Because these compose, a single plain-English instruction can do real work. Consider:
You write: "When transitioning to 'Released', find all issues that block this one, move them to 'Done' if they're in Testing, and comment 'Unblocked by this release' on each."
The AI searches for the blocking issues, transitions the ones in Testing, and comments on each — a multi-step routine you'd otherwise hand to a script. Or:
You write: "When this moves to Resolved, log 2 hours with the comment 'Code complete', add the 'resolved' label, email the assignee, and check whether the parent epic's other issues are also resolved."
Four distinct actions across three Jira tools, plus a JQL check — all from one sentence, all logged. You didn't write a function. You wrote the brief.
Why this beats scripting on every axis that matters
It's easier. The skill required to maintain your workflow logic drops from "can read and debug Groovy" to "can describe what should happen." That's not a smaller team of specialists — it's anyone who owns the process.
It's faster. Adding or changing a rule is editing a sentence, not editing code and redeploying. The process owner who wants one more guardrail doesn't file a ticket and wait for the one person who can touch the script. They describe it.
It's maintainable by anyone. The rule reads as the intent. Six months from now, when someone asks "why does this transition get blocked?", the answer isn't buried in code — it's the sentence sitting right there in the configuration. There is no knowledge locked in one head, because the rule is written in the language everyone already speaks.
It survives change. Conditions compile to native Jira expressions; validators and post-functions reason over the live issue context at run time rather than against assumptions frozen into old code. And the fail-safe design — conditions and validators that allow rather than block when something can't be parsed, post-functions that catch tool errors and keep going — means an edge case degrades gracefully instead of jamming your workflow.
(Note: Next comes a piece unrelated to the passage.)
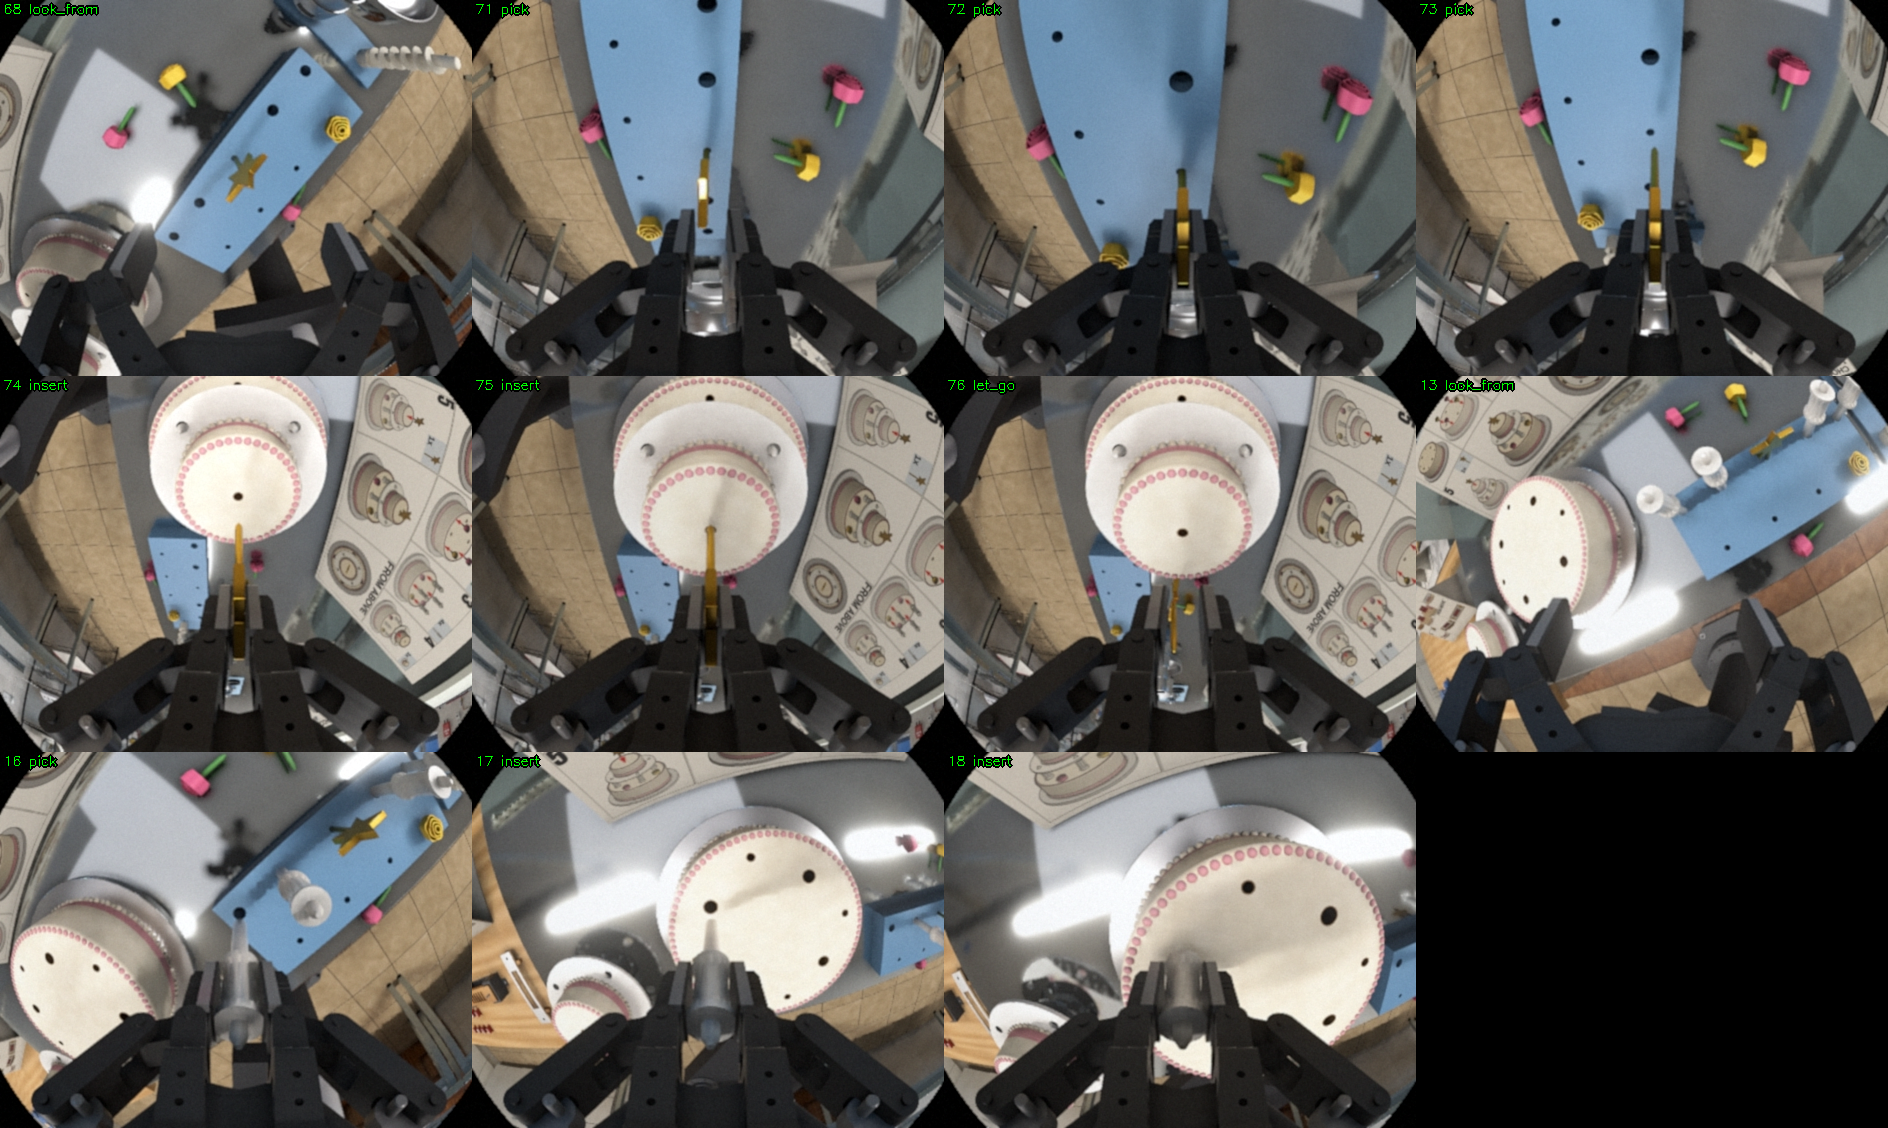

You don't trade power for simplicity, either. Conditional branches, queries over related issues, multi-step sequences — the things people reached for scripts to do — are exactly what the natural-language modules handle.
The short version
For years, customizing a Jira workflow meant writing code that most of your team couldn't read, couldn't safely change, and quietly dreaded every upgrade. The scripts worked until they didn't, and the knowledge to fix them walked out the door with whoever wrote them.
Workflow Toolkit for Jira removes the scripting layer entirely. You describe the condition, the validator, or the post-function in plain English, and the AI builds it — readable, maintainable, and owned by the person who understands the process, not just the syntax.
Scripts are the past. Describe what you want, and let the workflow do the rest.